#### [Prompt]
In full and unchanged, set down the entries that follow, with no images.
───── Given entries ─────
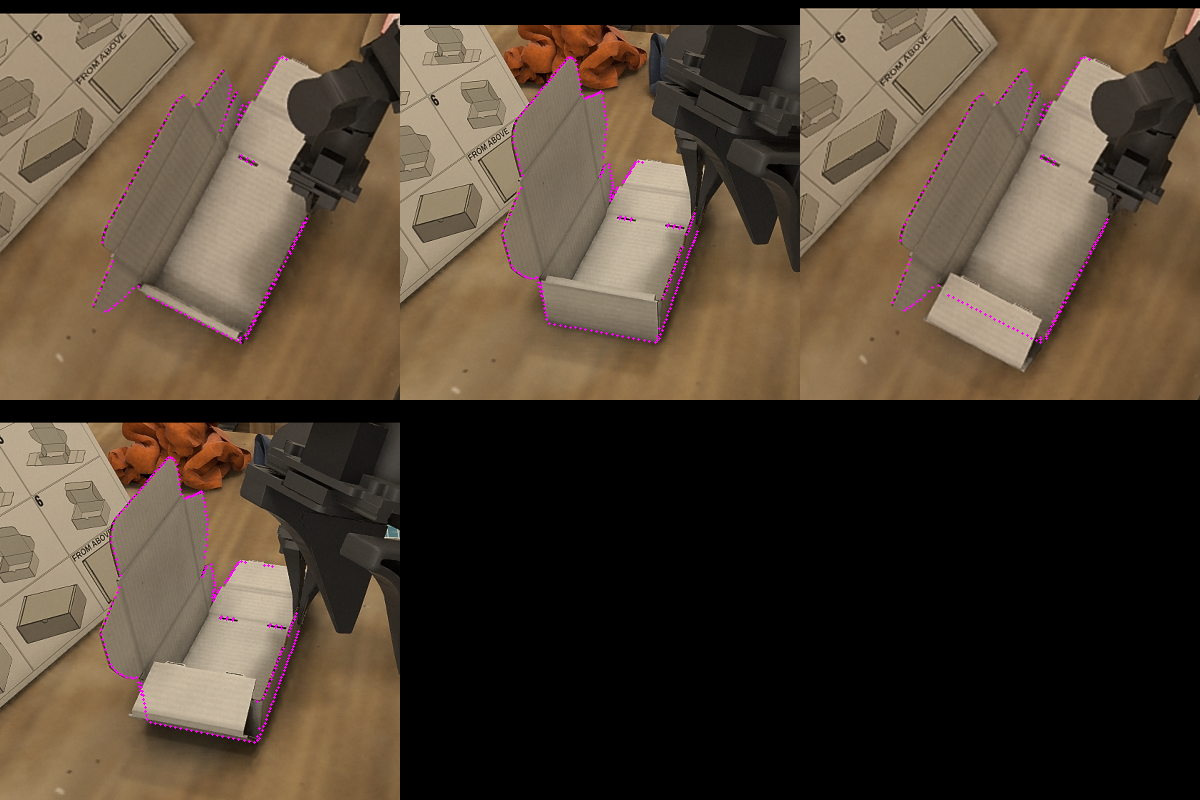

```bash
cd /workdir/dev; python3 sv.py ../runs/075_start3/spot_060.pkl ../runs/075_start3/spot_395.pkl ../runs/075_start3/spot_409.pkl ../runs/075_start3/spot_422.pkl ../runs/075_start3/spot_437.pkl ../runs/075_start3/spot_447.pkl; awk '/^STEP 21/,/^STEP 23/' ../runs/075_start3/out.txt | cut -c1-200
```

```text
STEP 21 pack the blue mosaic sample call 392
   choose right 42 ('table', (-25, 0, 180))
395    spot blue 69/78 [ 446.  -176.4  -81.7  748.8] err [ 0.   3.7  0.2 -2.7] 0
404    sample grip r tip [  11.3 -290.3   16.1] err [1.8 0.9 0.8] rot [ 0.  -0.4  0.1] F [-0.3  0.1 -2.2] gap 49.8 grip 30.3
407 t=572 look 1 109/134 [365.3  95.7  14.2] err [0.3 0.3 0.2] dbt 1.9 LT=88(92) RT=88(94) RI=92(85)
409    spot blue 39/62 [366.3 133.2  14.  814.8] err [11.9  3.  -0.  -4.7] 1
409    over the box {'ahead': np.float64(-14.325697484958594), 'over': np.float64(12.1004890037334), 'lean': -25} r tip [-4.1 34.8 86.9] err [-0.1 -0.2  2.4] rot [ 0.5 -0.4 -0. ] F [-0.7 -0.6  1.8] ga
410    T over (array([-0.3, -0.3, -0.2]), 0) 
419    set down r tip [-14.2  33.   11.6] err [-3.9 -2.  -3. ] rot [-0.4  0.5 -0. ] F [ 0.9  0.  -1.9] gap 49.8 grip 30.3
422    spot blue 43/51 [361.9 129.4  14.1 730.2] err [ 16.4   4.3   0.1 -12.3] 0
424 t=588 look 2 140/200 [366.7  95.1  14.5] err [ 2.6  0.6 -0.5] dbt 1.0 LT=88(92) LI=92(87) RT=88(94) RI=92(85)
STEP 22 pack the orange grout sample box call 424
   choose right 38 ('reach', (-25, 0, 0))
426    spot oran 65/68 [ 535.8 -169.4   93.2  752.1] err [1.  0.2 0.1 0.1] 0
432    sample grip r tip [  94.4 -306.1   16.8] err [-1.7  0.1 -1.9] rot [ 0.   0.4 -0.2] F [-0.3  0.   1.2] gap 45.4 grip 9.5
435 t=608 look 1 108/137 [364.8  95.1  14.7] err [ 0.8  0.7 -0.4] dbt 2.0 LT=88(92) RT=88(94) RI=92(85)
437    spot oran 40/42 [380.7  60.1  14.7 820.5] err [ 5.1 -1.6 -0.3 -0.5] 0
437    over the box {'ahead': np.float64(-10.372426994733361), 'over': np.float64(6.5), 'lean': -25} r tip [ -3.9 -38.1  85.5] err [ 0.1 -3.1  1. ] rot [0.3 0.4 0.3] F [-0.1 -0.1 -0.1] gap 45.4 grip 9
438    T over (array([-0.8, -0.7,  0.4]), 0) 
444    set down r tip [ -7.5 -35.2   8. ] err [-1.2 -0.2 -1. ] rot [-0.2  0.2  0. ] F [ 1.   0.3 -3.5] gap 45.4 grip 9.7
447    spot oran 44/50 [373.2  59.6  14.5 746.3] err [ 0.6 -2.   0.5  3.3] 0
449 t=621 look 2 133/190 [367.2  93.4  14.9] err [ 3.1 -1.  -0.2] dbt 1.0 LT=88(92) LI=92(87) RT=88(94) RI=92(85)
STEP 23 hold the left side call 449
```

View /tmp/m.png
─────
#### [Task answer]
```bash
cd /workdir/dev; python3 sv.py ../runs/075_start3/spot_060.pkl ../runs/075_start3/spot_395.pkl ../runs/075_start3/spot_409.pkl ../runs/075_start3/spot_422.pkl ../runs/075_start3/spot_437.pkl ../runs/075_start3/spot_447.pkl; awk '/^STEP 21/,/^STEP 23/' ../runs/075_start3/out.txt | cut -c1-200
```

```text
STEP 21 pack the blue mosaic sample call 392
   choose right 42 ('table', (-25, 0, 180))
395    spot blue 69/78 [ 446.  -176.4  -81.7  748.8] err [ 0.   3.7  0.2 -2.7] 0
404    sample grip r tip [  11.3 -290.3   16.1] err [1.8 0.9 0.8] rot [ 0.  -0.4  0.1] F [-0.3  0.1 -2.2] gap 49.8 grip 30.3
407 t=572 look 1 109/134 [365.3  95.7  14.2] err [0.3 0.3 0.2] dbt 1.9 LT=88(92) RT=88(94) RI=92(85)
409    spot blue 39/62 [366.3 133.2  14.  814.8] err [11.9  3.  -0.  -4.7] 1
409    over the box {'ahead': np.float64(-14.325697484958594), 'over': np.float64(12.1004890037334), 'lean': -25} r tip [-4.1 34.8 86.9] err [-0.1 -0.2  2.4] rot [ 0.5 -0.4 -0. ] F [-0.7 -0.6  1.8] ga
410    T over (array([-0.3, -0.3, -0.2]), 0) 
419    set down r tip [-14.2  33.   11.6] err [-3.9 -2.  -3. ] rot [-0.4  0.5 -0. ] F [ 0.9  0.  -1.9] gap 49.8 grip 30.3
422    spot blue 43/51 [361.9 129.4  14.1 730.2] err [ 16.4   4.3   0.1 -12.3] 0
424 t=588 look 2 140/200 [366.7  95.1  14.5] err [ 2.6  0.6 -0.5] dbt 1.0 LT=88(92) LI=92(87) RT=88(94) RI=92(85)
STEP 22 pack the orange grout sample box call 424
   choose right 38 ('reach', (-25, 0, 0))
426    spot oran 65/68 [ 535.8 -169.4   93.2  752.1] err [1.  0.2 0.1 0.1] 0
432    sample grip r tip [  94.4 -306.1   16.8] err [-1.7  0.1 -1.9] rot [ 0.   0.4 -0.2] F [-0.3  0.   1.2] gap 45.4 grip 9.5
435 t=608 look 1 108/137 [364.8  95.1  14.7] err [ 0.8  0.7 -0.4] dbt 2.0 LT=88(92) RT=88(94) RI=92(85)
437    spot oran 40/42 [380.7  60.1  14.7 820.5] err [ 5.1 -1.6 -0.3 -0.5] 0
437    over the box {'ahead': np.float64(-10.372426994733361), 'over': np.float64(6.5), 'lean': -25} r tip [ -3.9 -38.1  85.5] err [ 0.1 -3.1  1. ] rot [0.3 0.4 0.3] F [-0.1 -0.1 -0.1] gap 45.4 grip 9
438    T over (array([-0.8, -0.7,  0.4]), 0) 
444    set down r tip [ -7.5 -35.2   8. ] err [-1.2 -0.2 -1. ] rot [-0.2  0.2  0. ] F [ 1.   0.3 -3.5] gap 45.4 grip 9.7
447    spot oran 44/50 [373.2  59.6  14.5 746.3] err [ 0.6 -2.   0.5  3.3] 0
449 t=621 look 2 133/190 [367.2  93.4  14.9] err [ 3.1 -1.  -0.2] dbt 1.0 LT=88(92) LI=92(87) RT=88(94) RI=92(85)
STEP 23 hold the left side call 449
```

View /tmp/m.png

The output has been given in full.